Le retour de la harga (émigration « clandestine »), l’exil de l’intelligensia universitaire et scientifique, la crise aigüe du pouvoir d’achat, l’engouement marginal pour le scrutin local : autant d’éléments qui confirment l’échec d’un scénario répressif et autoritaire qui a tourné le dos aux revendications populaires. La conjoncture sécuritaire, la pandémie comme la tension avec le Maroc ne justifient nullement cette pression exercée sur la société et ses élites pour revenir à un patriotisme de pacotille où la pensée unique met en prison la pensée critique.

Les rapports de forces ont douloureusement changé

Est-il acceptable de faire subir un harcèlement judiciaire et policier à Amira Bouraoui, à Abdenour Ait Said, à Dalila Touat et d’autres qui continuent à pâtir de ce scénario autoritaire qui accentue le divorce entre le peuple et ses gouvernants ? Peut-on se taire devant des condamnations qui vont de un an à  huit ans de prison pour certains hirakistes trop facilement accusés de « subversion » ? C’est vrai, les rapports de forces ont douloureusement changé. Le pouvoir garde l’initiative sur tout ce qui est politique car la société est marquée par un déficit énorme de conscience politique citoyenne et d’organisation. Ce vide, dans un contexte anti-hirak, suscite des retournements multiples et parfois surprenants. Des compagnons de luttes courageux étalent leur photo sur des listes électorales. D’autres réduisent le hirak à une jacquerie plébéienne qui a mal tourné. Sommes-nous dans la déraison et eux dans la conscience que l’urgence est ailleurs ? Le temps apportera ses réponses quand l’illusion produira le désenchantement. La peur, la lassitude, l’article 87-bis, un champ politique impuissant, des élites désengagées à un niveau affolant, les pressions liées à l’emploi et la précarité sociale et familiale poussent certainement à se focaliser sur l’immédiateté du quotidien, sur les enjeux de métier ou de territoire, sur autre chose y compris la survie mentale d’un « moi » abîmé.

« Le hirak, c’est moi »

De même, le pouvoir politique et ses décideurs se laissent aller à l’idée que le cycle de crise ouvert par le hirak est fini. « Le hirak, disait Tebboune, c’est moi ». L’agenda électoral et institutionnel se fait malgré le désintérêt flagrant et même reconnu officiellement.
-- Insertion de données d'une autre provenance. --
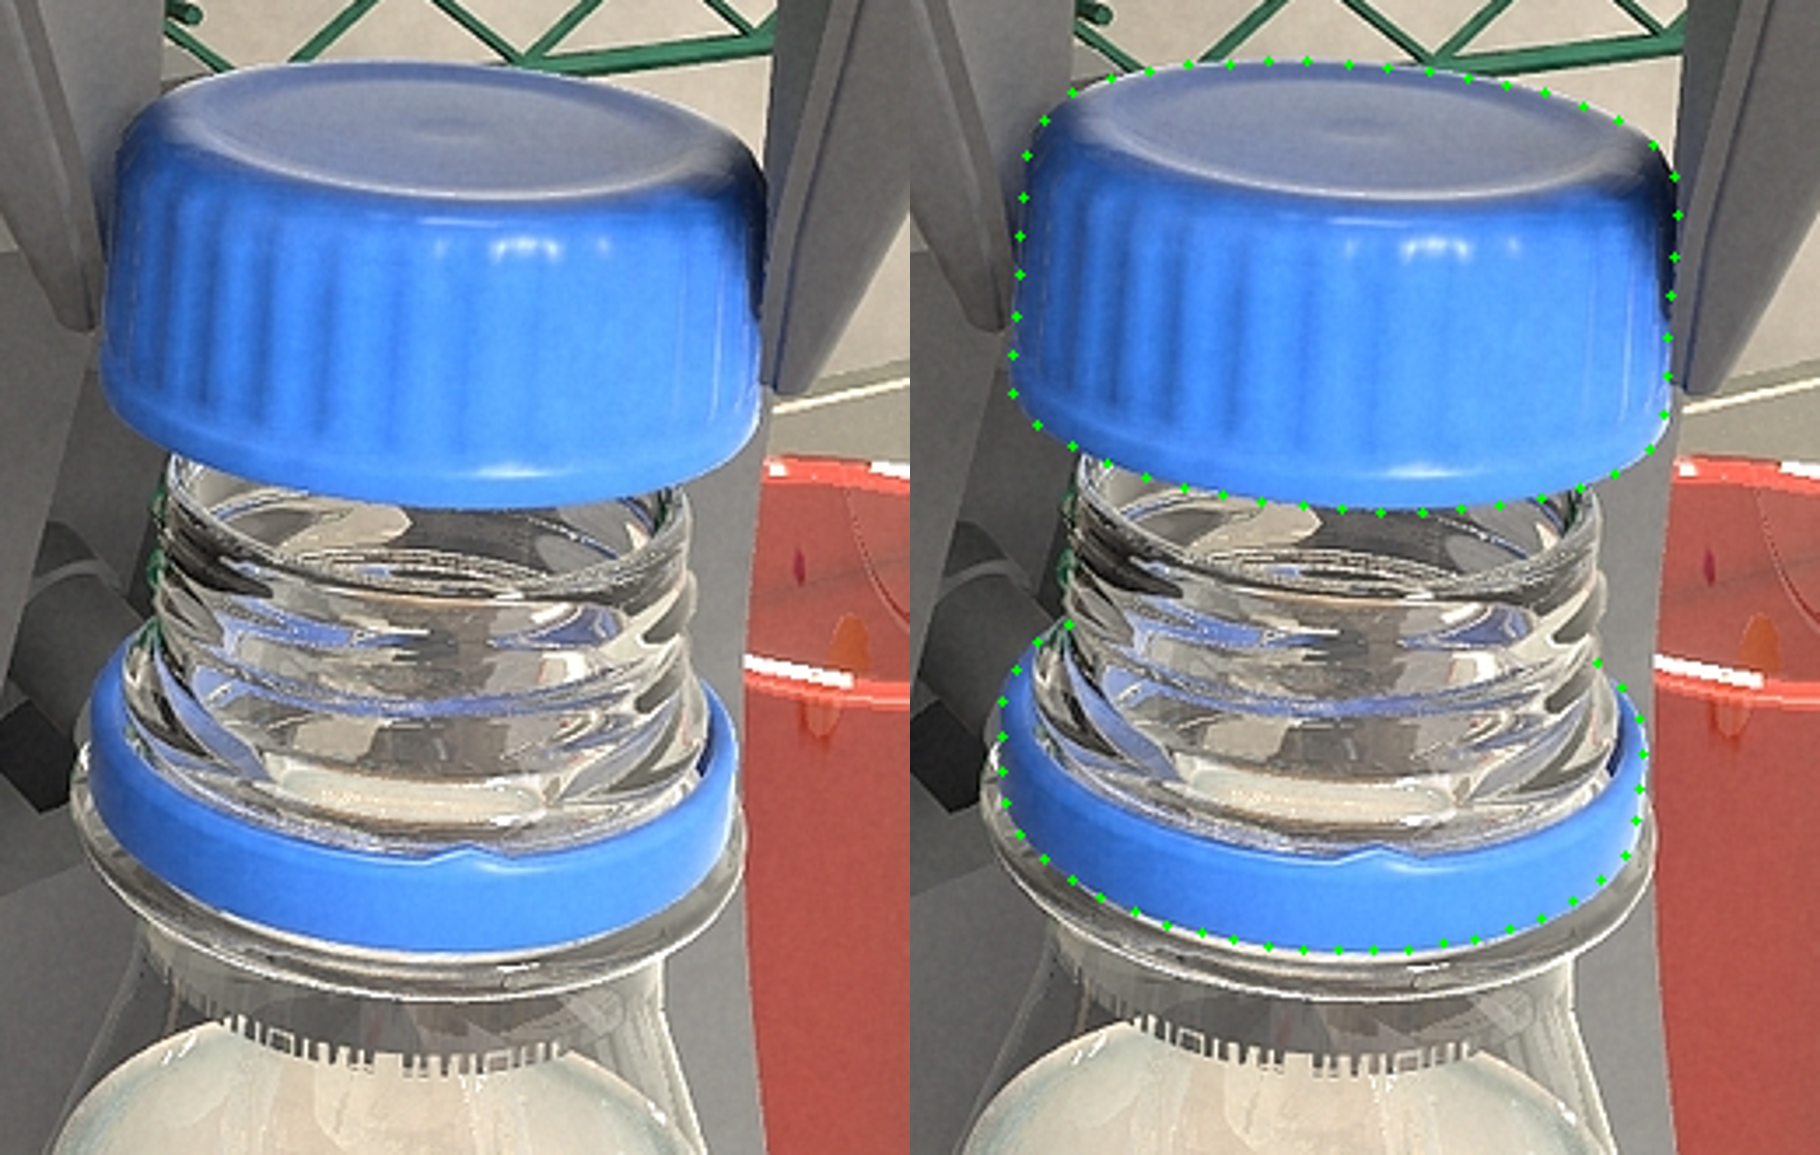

La caricature du politique est poussée a l’extrême dans les modes d’expression et de communication de Tebboune mais aussi dans l’Assemblée populaire nationale (APN) où des interventions de députés nous interpellent sur la santé politique et mentale de certains sans parler du recadrage des médias (certains considérés comme indépendants) glissant facilement vers l’ambiance « article 120 »1. La diaspora tente de faire contrepoids à ce rouleau compresseur de la normalisation politique mais cet effort ne peut remplacer l’action politisée, citoyenne et organisée de celles et ceux qui aspirent à un changement systémique pacifique.

L’Algérie reste notre nation historique. Sa survie n’est pas dans le sécuritaire ni dans l’idéologique. Elle est dans une construction collective où le pouvoir comme la société doivent être configurés dans un socle où démocratie et justice sociale donnent à la souveraineté populaire toutes les possibilités de se réaliser. Restons sur cette utopie car elle est historiquement possible et même une fatalité pour cette Algérie espérée.

  • 1. Référence à l’article 120 des statuts du FLN, adopté en 1980 : « Le parti du Front de libération nationale joue un rôle d’impulsion, d’orientation et de contrôle vis-à-vis des organisations de masse, sans se substituer à elles ou affaiblir leurs capacités d’initiative. Ne peut assumer des responsabilités au sein des organisations de masse que celui qui est militant structuré au sein du parti. Le Comité central arrêtera les étapes d’application de ce dernier principe. »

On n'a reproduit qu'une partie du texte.